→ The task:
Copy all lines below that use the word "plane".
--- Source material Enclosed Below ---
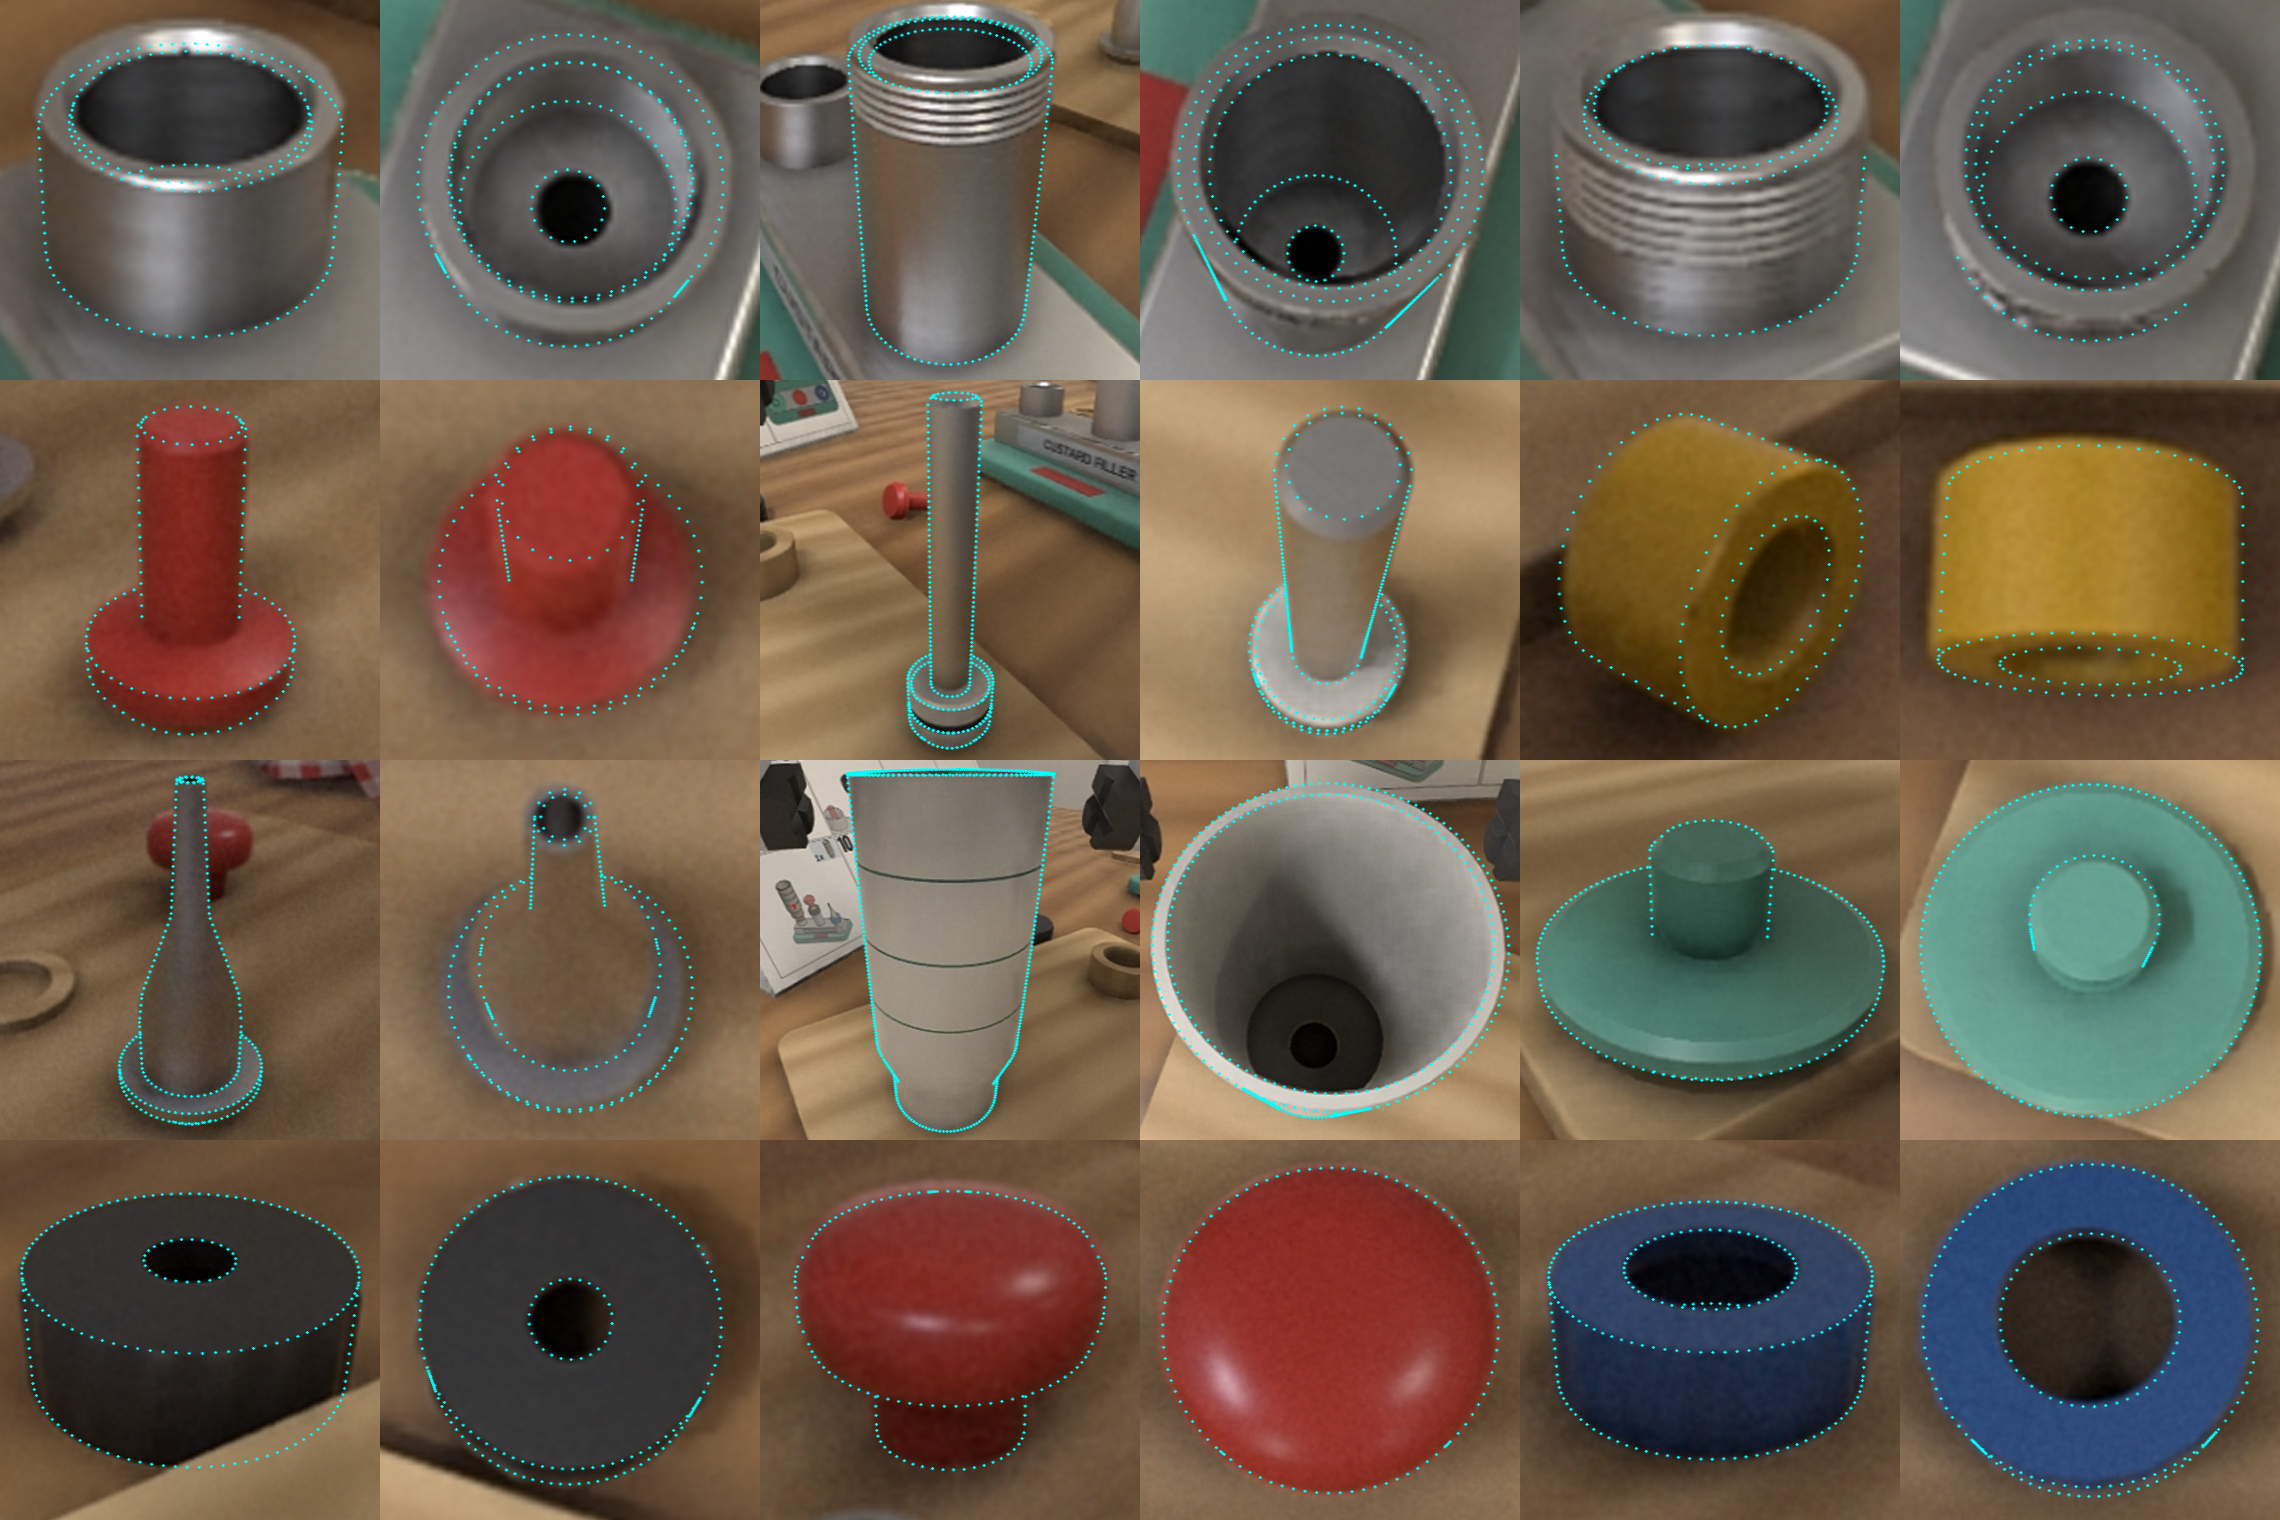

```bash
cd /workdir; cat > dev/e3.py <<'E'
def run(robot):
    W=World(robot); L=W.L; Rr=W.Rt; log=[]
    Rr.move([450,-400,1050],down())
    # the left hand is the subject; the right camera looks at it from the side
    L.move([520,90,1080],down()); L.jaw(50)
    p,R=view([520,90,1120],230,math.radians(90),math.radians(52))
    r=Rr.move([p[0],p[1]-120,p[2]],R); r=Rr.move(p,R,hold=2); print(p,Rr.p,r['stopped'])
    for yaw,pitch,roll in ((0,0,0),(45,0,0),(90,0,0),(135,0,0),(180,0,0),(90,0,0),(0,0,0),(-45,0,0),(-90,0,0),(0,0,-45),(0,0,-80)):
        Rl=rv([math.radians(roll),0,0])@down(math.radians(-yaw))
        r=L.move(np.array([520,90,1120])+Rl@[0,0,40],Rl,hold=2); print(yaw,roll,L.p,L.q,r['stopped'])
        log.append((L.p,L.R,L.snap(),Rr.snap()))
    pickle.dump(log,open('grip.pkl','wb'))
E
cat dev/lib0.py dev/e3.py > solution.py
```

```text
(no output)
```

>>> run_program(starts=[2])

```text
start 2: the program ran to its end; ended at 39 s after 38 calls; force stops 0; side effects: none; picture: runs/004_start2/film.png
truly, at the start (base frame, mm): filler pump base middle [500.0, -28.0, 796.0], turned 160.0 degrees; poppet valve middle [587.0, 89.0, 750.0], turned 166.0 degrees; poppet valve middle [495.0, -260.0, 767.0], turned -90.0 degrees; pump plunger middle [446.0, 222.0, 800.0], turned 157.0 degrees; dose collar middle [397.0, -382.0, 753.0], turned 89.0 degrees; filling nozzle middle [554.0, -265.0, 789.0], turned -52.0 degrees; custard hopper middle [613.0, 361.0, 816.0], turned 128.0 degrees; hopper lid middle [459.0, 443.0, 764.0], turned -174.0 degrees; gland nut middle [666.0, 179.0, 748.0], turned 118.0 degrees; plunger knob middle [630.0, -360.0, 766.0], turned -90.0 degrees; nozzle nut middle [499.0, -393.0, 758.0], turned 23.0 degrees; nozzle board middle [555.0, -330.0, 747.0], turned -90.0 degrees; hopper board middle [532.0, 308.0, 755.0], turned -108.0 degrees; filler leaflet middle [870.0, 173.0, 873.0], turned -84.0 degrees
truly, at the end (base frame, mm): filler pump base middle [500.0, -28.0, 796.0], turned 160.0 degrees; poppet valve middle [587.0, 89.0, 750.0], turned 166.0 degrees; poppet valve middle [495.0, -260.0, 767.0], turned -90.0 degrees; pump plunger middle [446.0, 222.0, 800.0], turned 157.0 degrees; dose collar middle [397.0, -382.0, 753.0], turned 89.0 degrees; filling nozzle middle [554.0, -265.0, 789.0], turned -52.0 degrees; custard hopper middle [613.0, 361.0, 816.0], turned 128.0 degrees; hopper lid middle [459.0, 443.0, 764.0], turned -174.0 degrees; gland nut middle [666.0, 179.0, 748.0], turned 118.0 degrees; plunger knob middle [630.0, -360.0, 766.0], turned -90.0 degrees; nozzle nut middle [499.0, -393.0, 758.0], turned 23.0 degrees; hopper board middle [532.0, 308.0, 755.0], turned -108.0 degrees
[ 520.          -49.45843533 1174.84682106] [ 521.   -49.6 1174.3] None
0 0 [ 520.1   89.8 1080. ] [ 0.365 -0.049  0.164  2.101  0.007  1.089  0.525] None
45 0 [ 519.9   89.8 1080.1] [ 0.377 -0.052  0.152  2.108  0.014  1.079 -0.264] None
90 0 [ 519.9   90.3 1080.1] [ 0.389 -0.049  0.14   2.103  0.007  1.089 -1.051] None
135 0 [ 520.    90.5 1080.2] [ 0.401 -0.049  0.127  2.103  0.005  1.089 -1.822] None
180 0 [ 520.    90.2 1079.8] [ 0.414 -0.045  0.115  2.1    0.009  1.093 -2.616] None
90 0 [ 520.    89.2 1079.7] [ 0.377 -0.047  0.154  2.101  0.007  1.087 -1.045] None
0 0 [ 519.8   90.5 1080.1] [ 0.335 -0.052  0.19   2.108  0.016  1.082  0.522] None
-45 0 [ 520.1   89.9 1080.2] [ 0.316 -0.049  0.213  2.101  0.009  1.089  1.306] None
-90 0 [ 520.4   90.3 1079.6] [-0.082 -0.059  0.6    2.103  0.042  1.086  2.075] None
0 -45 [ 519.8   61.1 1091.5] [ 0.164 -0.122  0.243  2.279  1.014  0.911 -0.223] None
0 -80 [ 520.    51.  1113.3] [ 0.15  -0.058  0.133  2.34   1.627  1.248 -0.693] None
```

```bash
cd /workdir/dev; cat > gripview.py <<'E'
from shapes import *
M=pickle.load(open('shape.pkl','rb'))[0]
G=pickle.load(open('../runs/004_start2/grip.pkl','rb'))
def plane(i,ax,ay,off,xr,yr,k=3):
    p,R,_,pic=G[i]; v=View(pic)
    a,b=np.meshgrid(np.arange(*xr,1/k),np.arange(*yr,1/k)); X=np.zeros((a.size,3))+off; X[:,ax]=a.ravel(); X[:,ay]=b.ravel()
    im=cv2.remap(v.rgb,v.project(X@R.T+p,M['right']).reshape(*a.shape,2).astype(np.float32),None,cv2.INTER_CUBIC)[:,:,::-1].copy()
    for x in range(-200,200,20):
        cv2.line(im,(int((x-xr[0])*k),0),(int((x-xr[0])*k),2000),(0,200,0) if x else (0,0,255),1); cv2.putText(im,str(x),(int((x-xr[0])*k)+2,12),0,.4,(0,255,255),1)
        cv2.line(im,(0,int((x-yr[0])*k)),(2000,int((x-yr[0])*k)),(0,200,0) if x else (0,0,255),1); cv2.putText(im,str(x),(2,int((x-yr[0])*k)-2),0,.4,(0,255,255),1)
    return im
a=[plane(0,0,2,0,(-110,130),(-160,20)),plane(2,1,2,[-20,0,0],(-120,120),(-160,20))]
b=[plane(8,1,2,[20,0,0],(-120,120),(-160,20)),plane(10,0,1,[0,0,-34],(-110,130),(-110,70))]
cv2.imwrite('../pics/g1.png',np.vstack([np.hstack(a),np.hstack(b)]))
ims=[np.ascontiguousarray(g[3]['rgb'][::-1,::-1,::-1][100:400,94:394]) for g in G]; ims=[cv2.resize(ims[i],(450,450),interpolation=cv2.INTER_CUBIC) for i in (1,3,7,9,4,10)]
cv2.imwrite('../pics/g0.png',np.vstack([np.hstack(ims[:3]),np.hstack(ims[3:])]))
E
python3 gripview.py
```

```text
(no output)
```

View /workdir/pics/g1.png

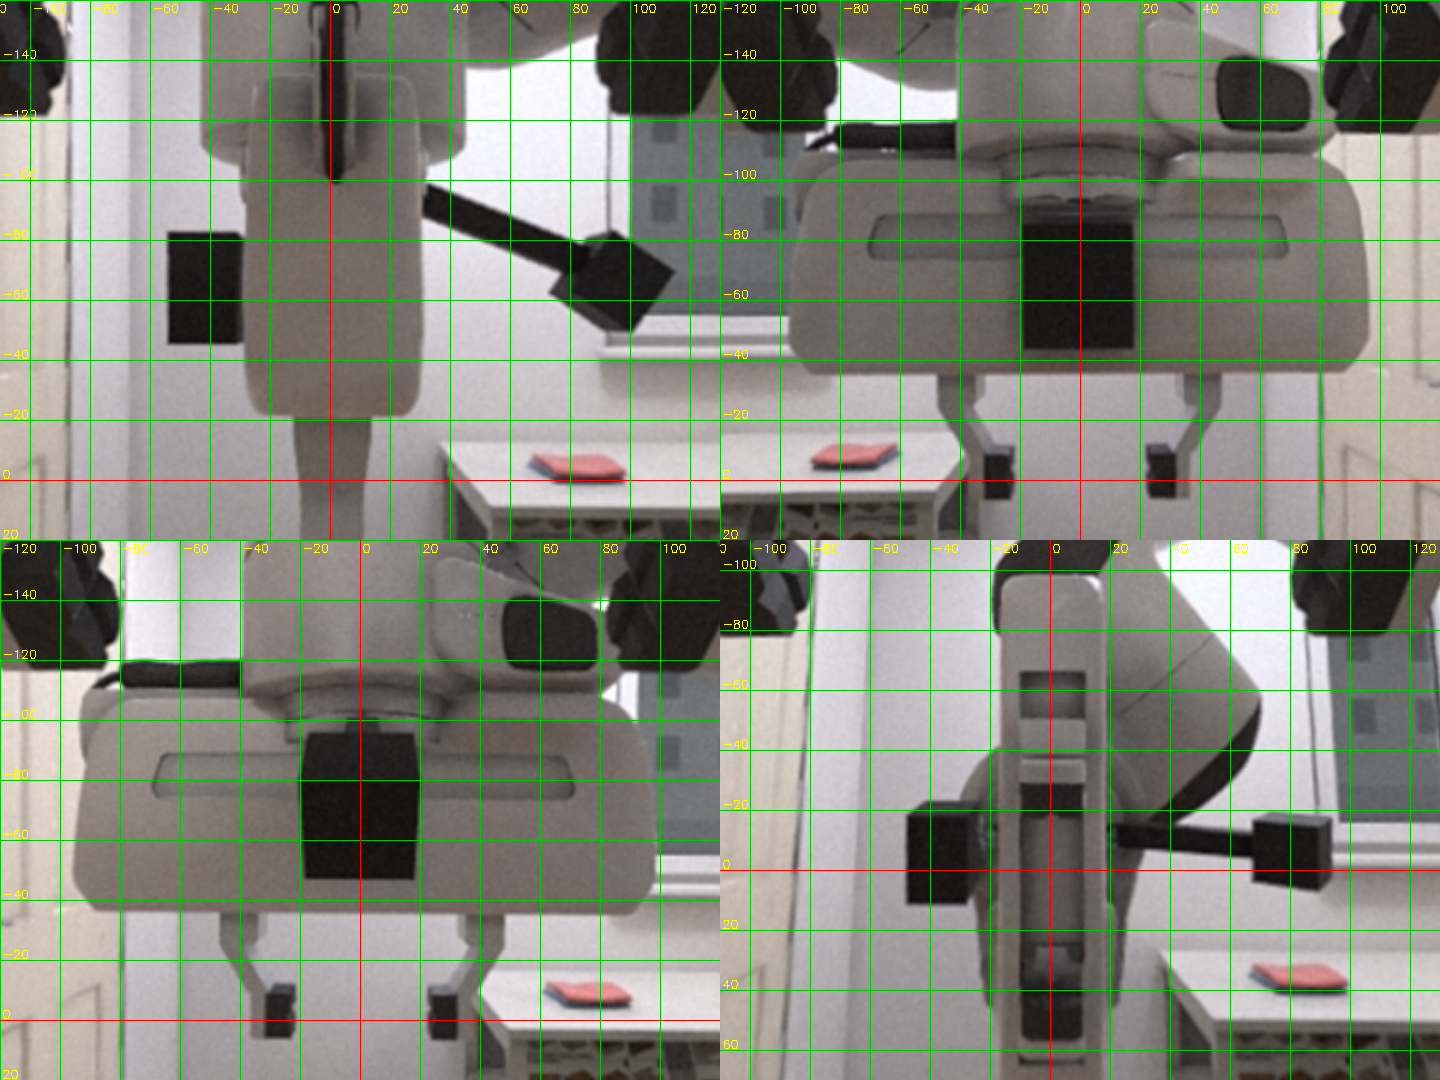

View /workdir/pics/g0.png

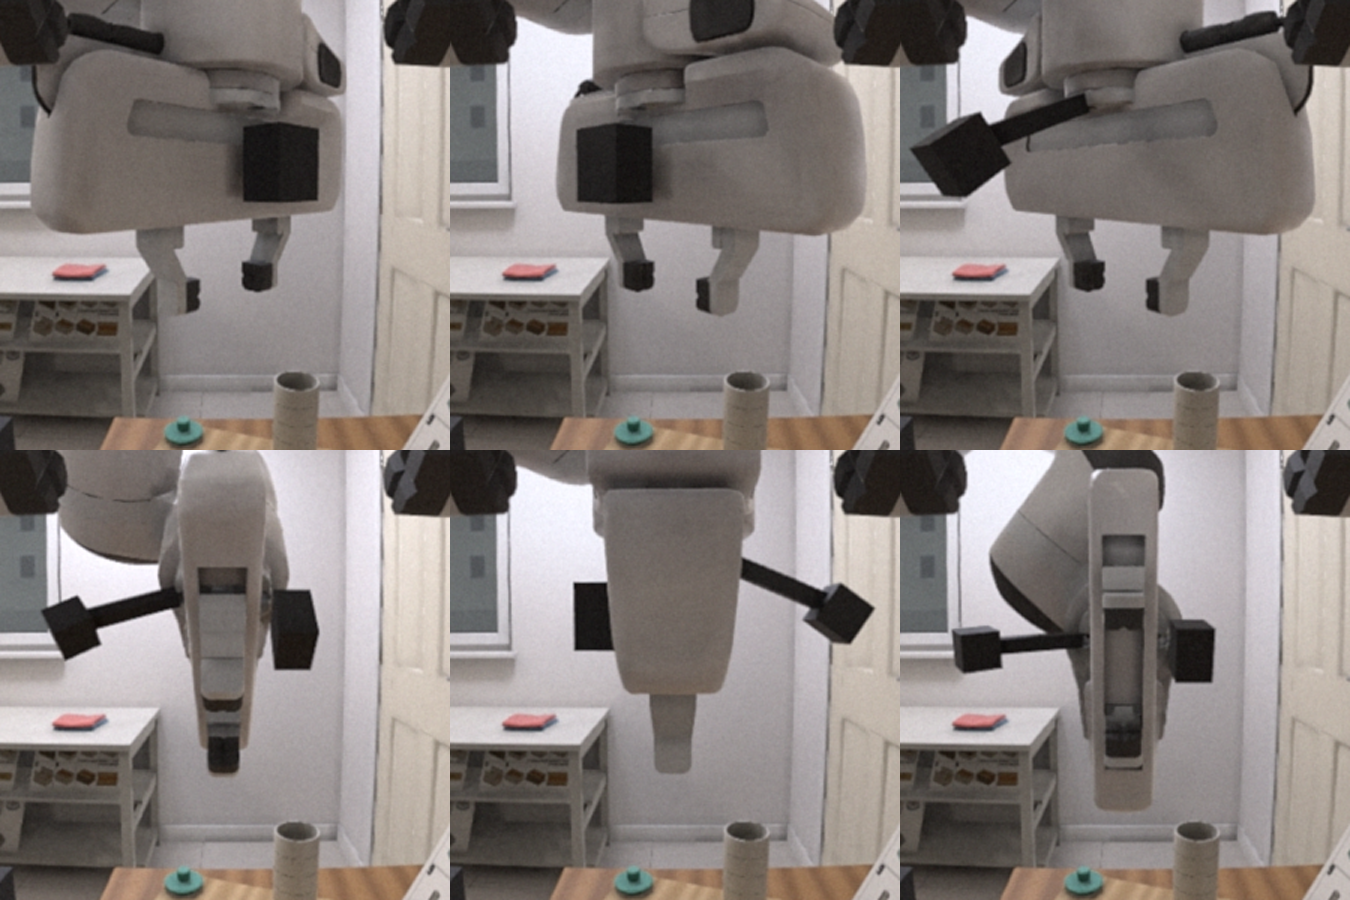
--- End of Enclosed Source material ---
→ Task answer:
def plane(i,ax,ay,off,xr,yr,k=3):
a=[plane(0,0,2,0,(-110,130),(-160,20)),plane(2,1,2,[-20,0,0],(-120,120),(-160,20))]
b=[plane(8,1,2,[20,0,0],(-120,120),(-160,20)),plane(10,0,1,[0,0,-34],(-110,130),(-110,70))]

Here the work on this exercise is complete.